When I was out, recovering from surgery, I called in to work, to let some fellow employees know how I was, and ask how things were going.

Then they hesitantly asked if they could ask a work-related question. So I said sure, and spent about 20 minutes on the phone explaining how some programs worked, and where they ought to look for that problem. They were very grateful.

So I told them I was just laying in a bed, bored as hell. Call me if they had any questions I could help with. Except that if our conversation went on for a half hour or so, I might fall asleep on them.
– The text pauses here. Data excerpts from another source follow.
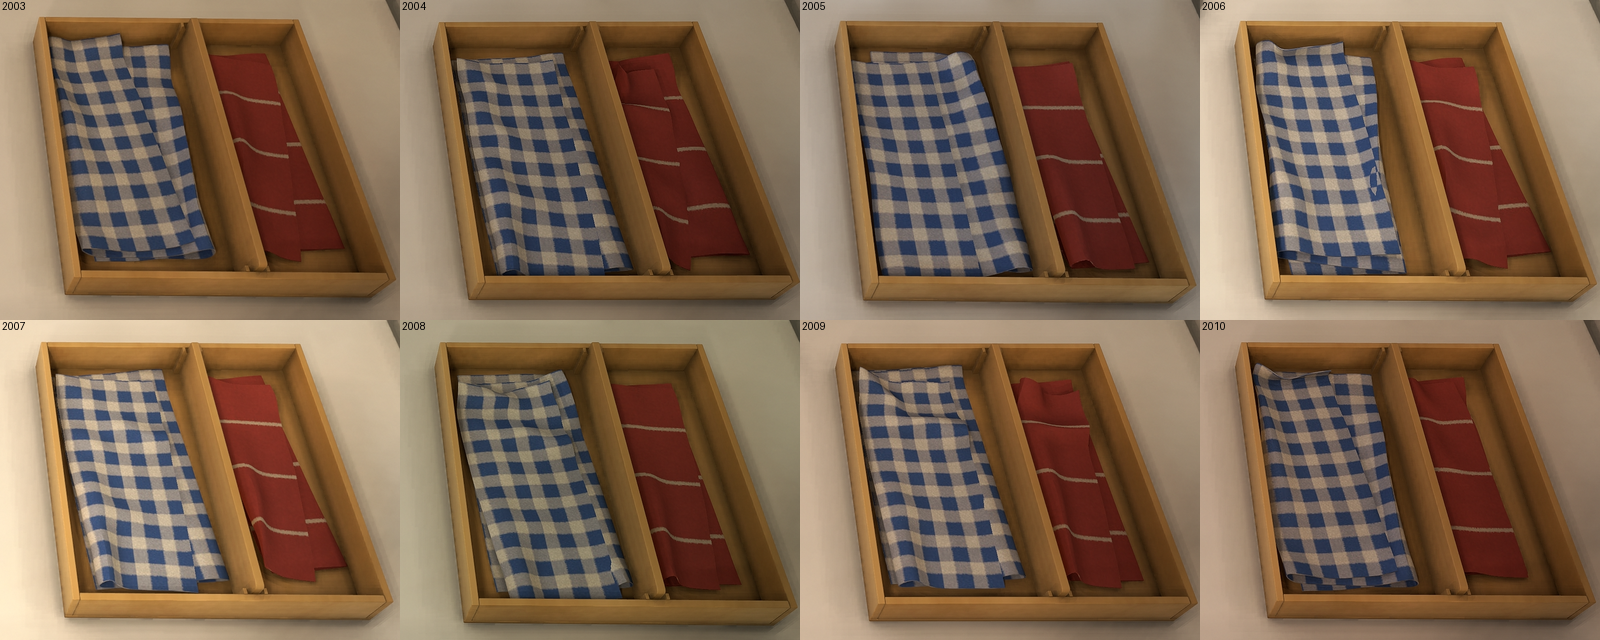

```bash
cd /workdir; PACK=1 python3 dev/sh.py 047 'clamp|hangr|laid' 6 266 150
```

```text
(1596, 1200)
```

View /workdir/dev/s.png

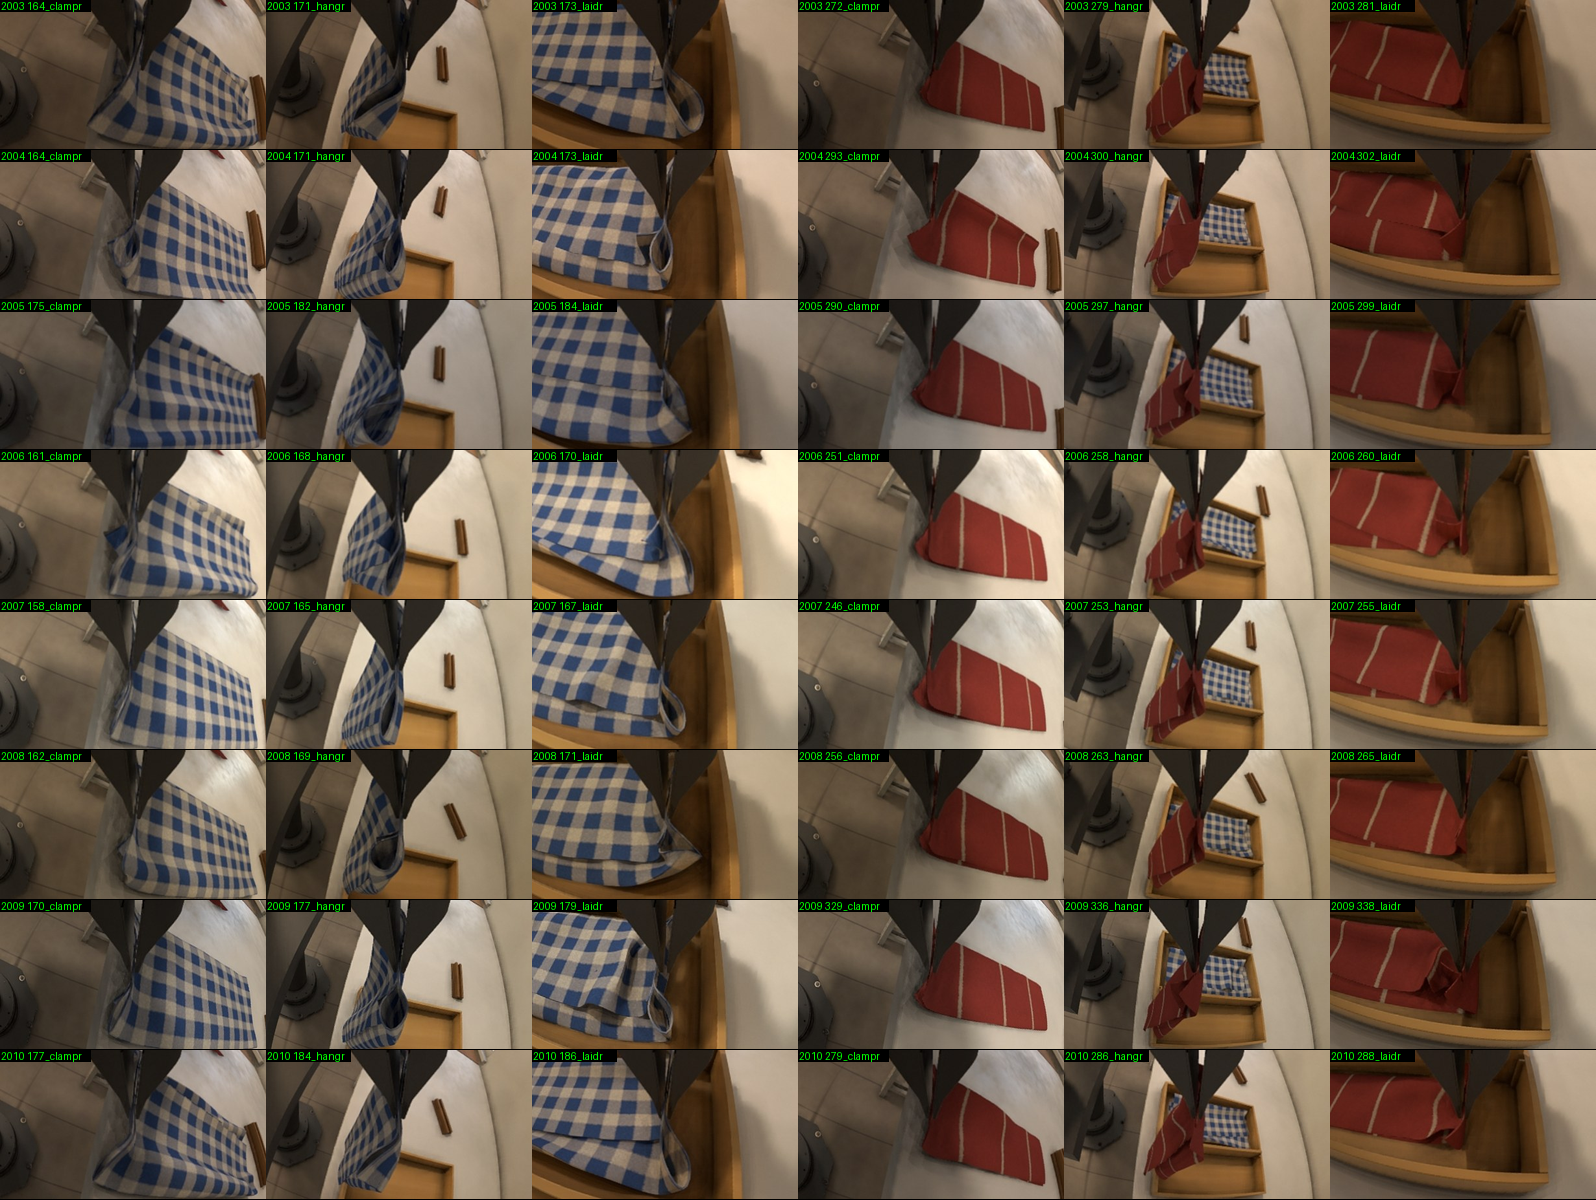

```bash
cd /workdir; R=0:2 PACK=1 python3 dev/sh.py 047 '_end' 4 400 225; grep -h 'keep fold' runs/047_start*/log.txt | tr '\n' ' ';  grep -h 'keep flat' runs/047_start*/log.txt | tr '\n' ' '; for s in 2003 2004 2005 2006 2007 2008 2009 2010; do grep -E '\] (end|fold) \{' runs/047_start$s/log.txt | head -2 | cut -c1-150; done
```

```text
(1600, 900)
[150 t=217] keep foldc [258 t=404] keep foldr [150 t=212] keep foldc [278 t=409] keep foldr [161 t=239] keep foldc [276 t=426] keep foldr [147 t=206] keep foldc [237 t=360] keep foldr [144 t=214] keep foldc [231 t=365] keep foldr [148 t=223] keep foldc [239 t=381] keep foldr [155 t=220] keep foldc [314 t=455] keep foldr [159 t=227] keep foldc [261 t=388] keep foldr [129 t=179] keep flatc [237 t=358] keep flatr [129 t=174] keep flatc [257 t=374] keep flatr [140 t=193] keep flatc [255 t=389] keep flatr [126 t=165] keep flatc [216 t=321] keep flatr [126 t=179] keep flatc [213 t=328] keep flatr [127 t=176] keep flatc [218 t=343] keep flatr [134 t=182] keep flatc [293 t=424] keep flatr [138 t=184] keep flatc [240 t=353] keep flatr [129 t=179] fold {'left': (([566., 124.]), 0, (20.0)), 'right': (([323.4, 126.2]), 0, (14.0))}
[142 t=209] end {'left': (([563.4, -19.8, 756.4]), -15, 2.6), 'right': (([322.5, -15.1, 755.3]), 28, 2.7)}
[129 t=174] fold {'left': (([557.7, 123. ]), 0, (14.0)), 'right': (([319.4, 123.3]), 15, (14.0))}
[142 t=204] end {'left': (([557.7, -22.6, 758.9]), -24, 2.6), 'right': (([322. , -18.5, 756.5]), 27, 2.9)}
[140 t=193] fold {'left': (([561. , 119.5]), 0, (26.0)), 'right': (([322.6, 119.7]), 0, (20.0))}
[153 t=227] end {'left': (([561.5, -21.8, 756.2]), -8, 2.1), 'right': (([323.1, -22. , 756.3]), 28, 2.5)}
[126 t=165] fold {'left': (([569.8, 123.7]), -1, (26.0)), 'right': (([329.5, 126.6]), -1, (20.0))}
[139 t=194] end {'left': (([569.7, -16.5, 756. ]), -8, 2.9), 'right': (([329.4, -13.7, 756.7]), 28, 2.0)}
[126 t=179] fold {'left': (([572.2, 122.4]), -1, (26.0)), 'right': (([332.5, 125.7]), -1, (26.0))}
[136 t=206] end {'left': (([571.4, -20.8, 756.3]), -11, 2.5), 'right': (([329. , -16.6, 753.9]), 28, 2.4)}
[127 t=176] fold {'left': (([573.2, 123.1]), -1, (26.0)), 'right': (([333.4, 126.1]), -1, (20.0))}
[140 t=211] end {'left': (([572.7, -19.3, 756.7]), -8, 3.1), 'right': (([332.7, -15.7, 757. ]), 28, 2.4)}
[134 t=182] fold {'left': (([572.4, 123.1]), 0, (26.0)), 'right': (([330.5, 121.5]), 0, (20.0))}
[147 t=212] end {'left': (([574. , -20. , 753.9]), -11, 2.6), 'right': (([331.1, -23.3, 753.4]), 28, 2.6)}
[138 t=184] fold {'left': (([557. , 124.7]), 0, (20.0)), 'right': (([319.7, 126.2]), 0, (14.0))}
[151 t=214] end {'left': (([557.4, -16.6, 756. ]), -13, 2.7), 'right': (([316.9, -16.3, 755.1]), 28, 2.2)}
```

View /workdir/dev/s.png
So then they called every day or two. Sometimes with a question, sometimes just to fill me in on the latest office gossip.

I had the good fortune to have 3 TIA’s while on a business trip for the company’s annual training meeting.

The last thing you want to open your eyes to is your grandboss, her boss and the Uberboss. My boss had managed to get himself canned, or he would have been there also. They were willing to move mountains to keep me happy, probably figuring that it was cheaper than getting sued.

So I’m about to get back from a two-week vacation and my boss and the other senior IT staff member start in on this whole spiel in our shared group chat about professionalism and that we should keep working hard, and how he doesn’t quite understand how we get all our work down with all the time we spent on youtube and twitch and whatsapp web. This was clearly a stab at one or both of us junior IT staff members, as we were the only other people in the chat. It’s also stupid, passive-aggressive bullshit - if you have a problem with how we use downtime at work, why don’t you talk to us about it?

It’s also profoundly unfair - there has legitimately been a lot of downtime for us, because sometimes, when working as IT support for a company of this size, there is downtime, and we aren’t generally assigned large projects we can work on in that downtime. So our alternatives are bullshit busywork (why yes, I’ll spend another afternoon in the sweltering heat recounting the uncooled IT storeroom that nobody except me even pretends to care about 99.9% of the time) or finding other ways of occupying ourselves while we wait for support tickets.

One of them made a big gag about how we never ask the boss for other tasks - which is straight-up bullshit, I ask so often that it becomes annoying for the higher-ups, because (and they know this) I am super fucking anxious about this kind of shit. I have some serious imposter syndrome shit going on, and I am constantly worried that I’m not doing enough, that I’m forgetting some important task, that my work isn’t good enough (the fact the only feedback we ever tend to get from the boss is “that’s not good enough” doesn’t help).

I’m not even back yet and I already wish I had stayed in Maine.

And there’s my catchphrase of the day. I’ll be muttering “Shoulda stayed in Maine…”

Two weeks ago my work laptop got some system updates and rebooted. When I logged back in all of the user profiles were deleted. Public, Administrator, and of course the most important one, mine. And because I work from home, there’s no network drive to have everything backed up on.

Today there was another update and reboot. I’ve been looking at the splash screen for an hour now and I’m pretty sure it’s not going to come back.

Have you tried shutting it off then turning it back on?

:smiley:

I am amazed that Micro$oft has yet to be hit with a huge class action lawsuit for the steaming dumpster fire that is Windows 10 and it’s required updates.